A group of Tibetan Monks just walked by. One of them looks a lot like the Dalai Lama. A slightly chubby Dalai Lama. Any way about it – that is a very cool thing. That doesn’t happen in Reedsport. Meditating on compassion and the similarity of all living things. The miracle of the idea that each of us is a miracle. We are all miraculous beings made from star material. I wasn’t crazy about my hotel in Waikiki, but the Buddhism book in the drawer was a comfort and a better companion than the TV and the Bible which one usually finds (it was there too). The monks (I think) are going to Maui. I never felt a huge connection to Maui the island. In my mind, it was always the rich people’s island. Maybe I never gave it the chance it deserves.

There was a strange spectacle walking to the gate. A busty woman sitting in a massage chair – lots of jiggling going on. She was one of those middle aged, ruined skin from the sun, white ladies who look like she could be a biker’s lady. Ever so disturbing and almost impossible not to look at.

The Buddhism book in the hotel, had the passage where the Buddha became the Buddha marked and next to it was Dec 8, 2001 in Waikiki. I was in Waikiki then. I was having dreams of sand castles on the beach Christmas muppet specials and trying to find a way forward in my life. And just think, while I was doing that – someone blocks away at the Ambassador hotel was marking that passage. How very strange.

When I was checking in for this flight, there was some confusion, it said there was another Damitio on the flight. That’s odd. I didn’t find out who it was. That’s never happened before unless it was a Damitio I was traveling with.

So I came to the Big Island of Hawai’i to check out a property and potentially buy it. The property was gorgeous and remote but the house – my wife would never forgive me if I moved her into a house that far out and in that state of a mess. So I can’t do it. Big Island is beautiful, but it seems that Oahu is not done with me. I’ve lived in Kailua, Punalu’u, Waikiki, Lanikai, Punchbowl, and Manoa. Now I get to see what Salt Lake is all about. I’m pretty stoked actually. I’m an archaeologist and moving my family to Oahu. Cool. I am filled with gratitude. I am excited about this life, this new adventure that begins now.

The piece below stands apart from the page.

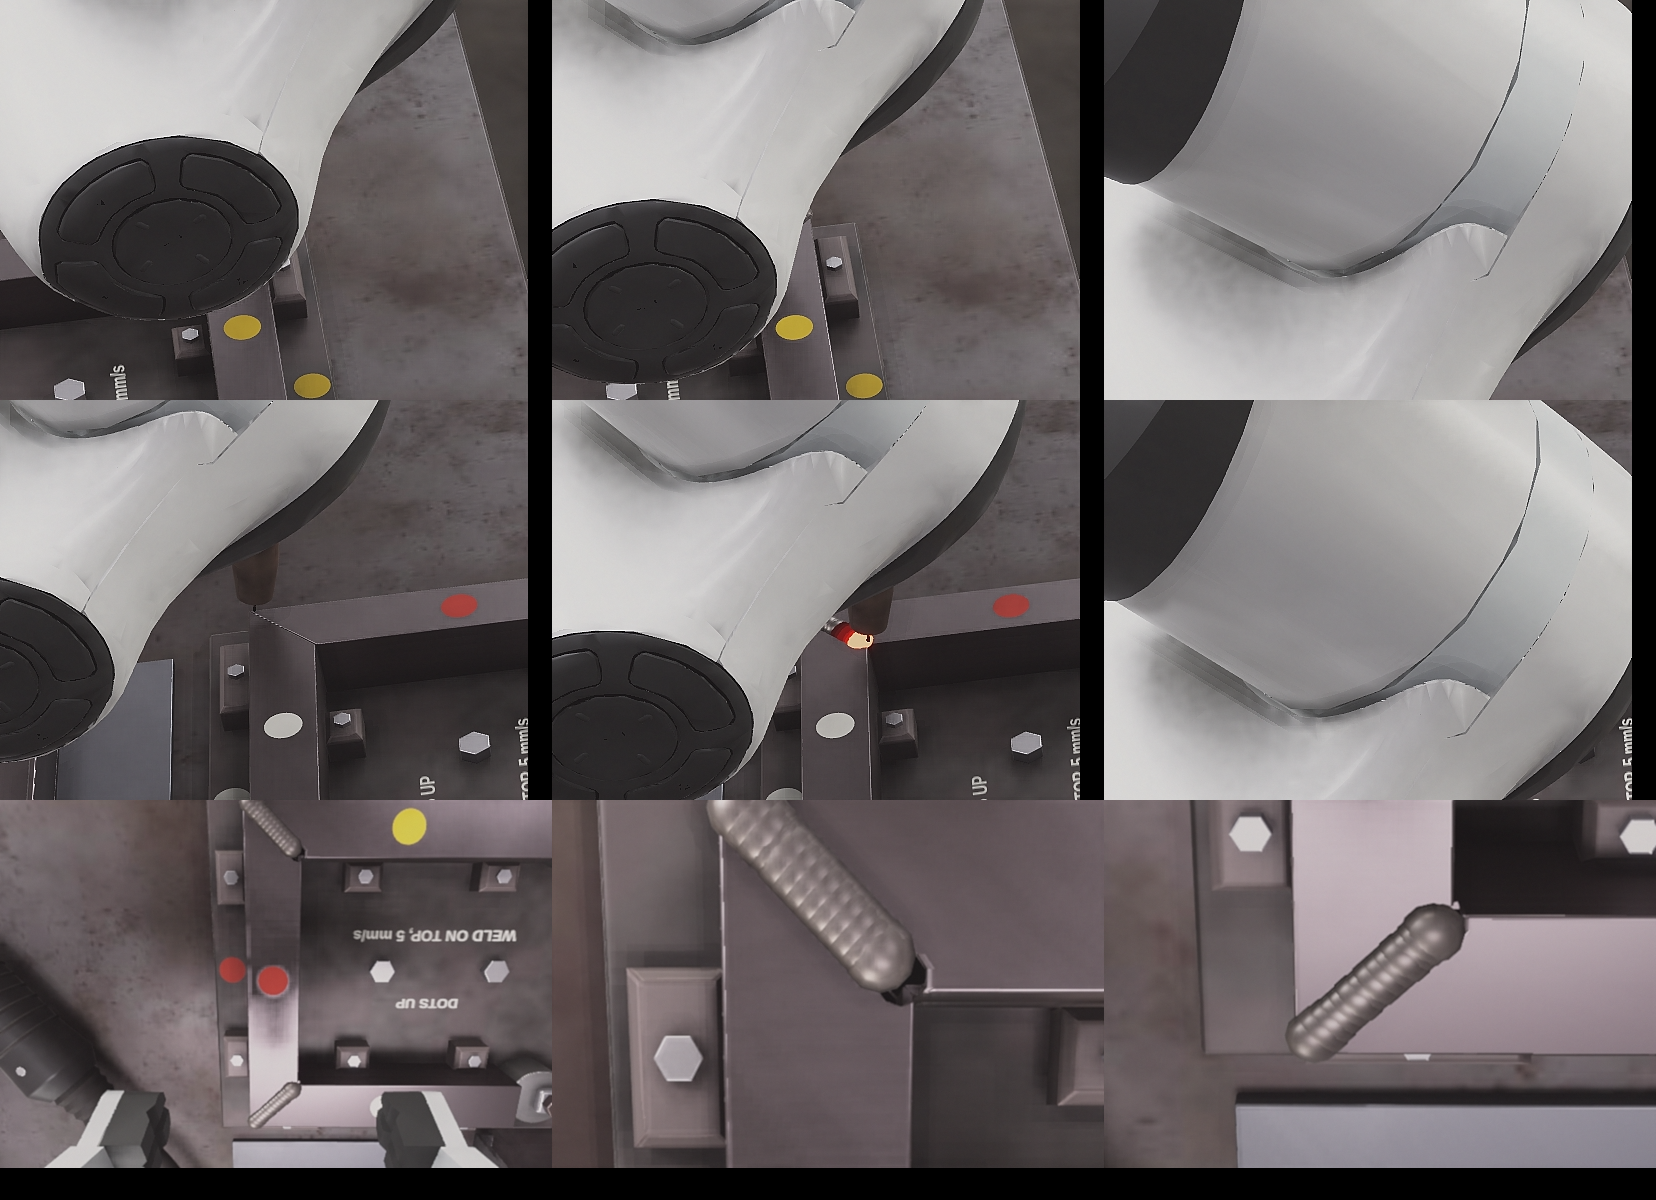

When I moved to Oahu the first time, I managed the Polynesian Beach Club Hostel. After taking care of it while my boss was away, she bought me a trip to the Big Island. Hilo was the first place I went in Hawai’i that wasn’t Oahu. This is more balance because here I am again.

Author: Administrator

I think, therefore, I worry.

1 thought on “Changes on Oahu – Is this still my home island?”

  1. I lived in kaneohe for about 3 mos when i was 19/20. I “studied” at hawaii pacific university. I was there to learn to surf for the most part. Oahu was cool. After the first semester i kind of got cabin fever. I guess im not much of an island guy. I took a plane back to Boston, and havent really looked back since. Best of luck Chris!